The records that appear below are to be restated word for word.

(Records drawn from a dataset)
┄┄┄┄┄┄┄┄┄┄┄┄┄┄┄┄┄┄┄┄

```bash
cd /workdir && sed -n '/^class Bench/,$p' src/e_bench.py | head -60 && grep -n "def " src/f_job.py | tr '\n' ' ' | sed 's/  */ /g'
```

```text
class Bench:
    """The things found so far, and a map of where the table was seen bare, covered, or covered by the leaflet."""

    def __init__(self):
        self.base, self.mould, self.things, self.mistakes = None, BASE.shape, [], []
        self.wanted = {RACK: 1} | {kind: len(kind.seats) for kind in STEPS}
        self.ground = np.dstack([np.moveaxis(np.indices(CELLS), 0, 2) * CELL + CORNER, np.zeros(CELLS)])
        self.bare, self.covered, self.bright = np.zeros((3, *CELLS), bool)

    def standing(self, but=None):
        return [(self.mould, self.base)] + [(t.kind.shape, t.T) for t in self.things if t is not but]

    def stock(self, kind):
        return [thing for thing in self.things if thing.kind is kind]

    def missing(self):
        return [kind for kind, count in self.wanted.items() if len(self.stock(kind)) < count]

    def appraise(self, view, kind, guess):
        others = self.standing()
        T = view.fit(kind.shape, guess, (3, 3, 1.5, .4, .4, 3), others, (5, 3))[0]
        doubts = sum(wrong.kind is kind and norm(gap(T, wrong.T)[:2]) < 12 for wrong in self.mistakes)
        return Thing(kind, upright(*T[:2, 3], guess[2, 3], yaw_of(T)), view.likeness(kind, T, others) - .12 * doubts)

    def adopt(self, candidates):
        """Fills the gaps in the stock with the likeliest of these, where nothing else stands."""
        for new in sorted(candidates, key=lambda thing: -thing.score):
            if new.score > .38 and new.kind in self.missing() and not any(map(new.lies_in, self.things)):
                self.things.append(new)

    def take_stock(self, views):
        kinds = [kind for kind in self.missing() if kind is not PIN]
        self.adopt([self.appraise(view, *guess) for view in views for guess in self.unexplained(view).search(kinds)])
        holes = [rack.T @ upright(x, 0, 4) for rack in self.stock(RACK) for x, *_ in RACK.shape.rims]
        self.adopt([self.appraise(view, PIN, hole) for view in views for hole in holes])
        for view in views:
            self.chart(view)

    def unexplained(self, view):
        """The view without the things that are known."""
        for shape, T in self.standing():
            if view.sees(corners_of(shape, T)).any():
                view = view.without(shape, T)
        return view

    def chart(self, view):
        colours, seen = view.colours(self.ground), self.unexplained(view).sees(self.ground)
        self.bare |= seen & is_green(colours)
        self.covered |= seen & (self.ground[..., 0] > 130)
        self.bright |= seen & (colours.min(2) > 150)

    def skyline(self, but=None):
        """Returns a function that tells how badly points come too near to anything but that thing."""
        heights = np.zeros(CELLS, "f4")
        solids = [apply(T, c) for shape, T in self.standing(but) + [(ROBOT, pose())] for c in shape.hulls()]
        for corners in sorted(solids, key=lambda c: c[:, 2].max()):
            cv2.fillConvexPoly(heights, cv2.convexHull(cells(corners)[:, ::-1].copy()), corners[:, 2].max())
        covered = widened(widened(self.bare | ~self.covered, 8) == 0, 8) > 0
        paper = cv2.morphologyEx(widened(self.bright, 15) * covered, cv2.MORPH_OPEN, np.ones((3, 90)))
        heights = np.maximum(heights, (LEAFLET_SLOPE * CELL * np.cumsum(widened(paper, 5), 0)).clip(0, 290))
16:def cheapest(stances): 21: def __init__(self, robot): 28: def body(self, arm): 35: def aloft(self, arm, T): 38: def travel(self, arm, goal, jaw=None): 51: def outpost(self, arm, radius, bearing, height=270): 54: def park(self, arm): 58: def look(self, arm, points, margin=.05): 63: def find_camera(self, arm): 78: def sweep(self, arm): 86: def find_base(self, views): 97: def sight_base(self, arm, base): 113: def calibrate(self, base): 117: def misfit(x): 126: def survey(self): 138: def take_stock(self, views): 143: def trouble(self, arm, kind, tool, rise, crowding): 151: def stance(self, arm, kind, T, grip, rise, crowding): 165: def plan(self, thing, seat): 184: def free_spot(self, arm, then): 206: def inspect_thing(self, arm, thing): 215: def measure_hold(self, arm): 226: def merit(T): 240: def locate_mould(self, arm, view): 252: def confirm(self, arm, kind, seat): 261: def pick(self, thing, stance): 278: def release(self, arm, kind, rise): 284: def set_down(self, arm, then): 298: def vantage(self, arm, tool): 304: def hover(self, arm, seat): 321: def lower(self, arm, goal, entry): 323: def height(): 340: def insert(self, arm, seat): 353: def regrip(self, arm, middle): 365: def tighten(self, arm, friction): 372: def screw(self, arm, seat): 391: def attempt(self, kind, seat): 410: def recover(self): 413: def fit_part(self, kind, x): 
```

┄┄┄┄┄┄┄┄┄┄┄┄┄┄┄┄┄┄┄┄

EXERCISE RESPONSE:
```bash
cd /workdir && sed -n '/^class Bench/,$p' src/e_bench.py | head -60 && grep -n "def " src/f_job.py | tr '\n' ' ' | sed 's/  */ /g'
```

```text
class Bench:
    """The things found so far, and a map of where the table was seen bare, covered, or covered by the leaflet."""

    def __init__(self):
        self.base, self.mould, self.things, self.mistakes = None, BASE.shape, [], []
        self.wanted = {RACK: 1} | {kind: len(kind.seats) for kind in STEPS}
        self.ground = np.dstack([np.moveaxis(np.indices(CELLS), 0, 2) * CELL + CORNER, np.zeros(CELLS)])
        self.bare, self.covered, self.bright = np.zeros((3, *CELLS), bool)

    def standing(self, but=None):
        return [(self.mould, self.base)] + [(t.kind.shape, t.T) for t in self.things if t is not but]

    def stock(self, kind):
        return [thing for thing in self.things if thing.kind is kind]

    def missing(self):
        return [kind for kind, count in self.wanted.items() if len(self.stock(kind)) < count]

    def appraise(self, view, kind, guess):
        others = self.standing()
        T = view.fit(kind.shape, guess, (3, 3, 1.5, .4, .4, 3), others, (5, 3))[0]
        doubts = sum(wrong.kind is kind and norm(gap(T, wrong.T)[:2]) < 12 for wrong in self.mistakes)
        return Thing(kind, upright(*T[:2, 3], guess[2, 3], yaw_of(T)), view.likeness(kind, T, others) - .12 * doubts)

    def adopt(self, candidates):
        """Fills the gaps in the stock with the likeliest of these, where nothing else stands."""
        for new in sorted(candidates, key=lambda thing: -thing.score):
            if new.score > .38 and new.kind in self.missing() and not any(map(new.lies_in, self.things)):
                self.things.append(new)

    def take_stock(self, views):
        kinds = [kind for kind in self.missing() if kind is not PIN]
        self.adopt([self.appraise(view, *guess) for view in views for guess in self.unexplained(view).search(kinds)])
        holes = [rack.T @ upright(x, 0, 4) for rack in self.stock(RACK) for x, *_ in RACK.shape.rims]
        self.adopt([self.appraise(view, PIN, hole) for view in views for hole in holes])
        for view in views:
            self.chart(view)

    def unexplained(self, view):
        """The view without the things that are known."""
        for shape, T in self.standing():
            if view.sees(corners_of(shape, T)).any():
                view = view.without(shape, T)
        return view

    def chart(self, view):
        colours, seen = view.colours(self.ground), self.unexplained(view).sees(self.ground)
        self.bare |= seen & is_green(colours)
        self.covered |= seen & (self.ground[..., 0] > 130)
        self.bright |= seen & (colours.min(2) > 150)

    def skyline(self, but=None):
        """Returns a function that tells how badly points come too near to anything but that thing."""
        heights = np.zeros(CELLS, "f4")
        solids = [apply(T, c) for shape, T in self.standing(but) + [(ROBOT, pose())] for c in shape.hulls()]
        for corners in sorted(solids, key=lambda c: c[:, 2].max()):
            cv2.fillConvexPoly(heights, cv2.convexHull(cells(corners)[:, ::-1].copy()), corners[:, 2].max())
        covered = widened(widened(self.bare | ~self.covered, 8) == 0, 8) > 0
        paper = cv2.morphologyEx(widened(self.bright, 15) * covered, cv2.MORPH_OPEN, np.ones((3, 90)))
        heights = np.maximum(heights, (LEAFLET_SLOPE * CELL * np.cumsum(widened(paper, 5), 0)).clip(0, 290))
16:def cheapest(stances): 21: def __init__(self, robot): 28: def body(self, arm): 35: def aloft(self, arm, T): 38: def travel(self, arm, goal, jaw=None): 51: def outpost(self, arm, radius, bearing, height=270): 54: def park(self, arm): 58: def look(self, arm, points, margin=.05): 63: def find_camera(self, arm): 78: def sweep(self, arm): 86: def find_base(self, views): 97: def sight_base(self, arm, base): 113: def calibrate(self, base): 117: def misfit(x): 126: def survey(self): 138: def take_stock(self, views): 143: def trouble(self, arm, kind, tool, rise, crowding): 151: def stance(self, arm, kind, T, grip, rise, crowding): 165: def plan(self, thing, seat): 184: def free_spot(self, arm, then): 206: def inspect_thing(self, arm, thing): 215: def measure_hold(self, arm): 226: def merit(T): 240: def locate_mould(self, arm, view): 252: def confirm(self, arm, kind, seat): 261: def pick(self, thing, stance): 278: def release(self, arm, kind, rise): 284: def set_down(self, arm, then): 298: def vantage(self, arm, tool): 304: def hover(self, arm, seat): 321: def lower(self, arm, goal, entry): 323: def height(): 340: def insert(self, arm, seat): 353: def regrip(self, arm, middle): 365: def tighten(self, arm, friction): 372: def screw(self, arm, seat): 391: def attempt(self, kind, seat): 410: def recover(self): 413: def fit_part(self, kind, x): 
```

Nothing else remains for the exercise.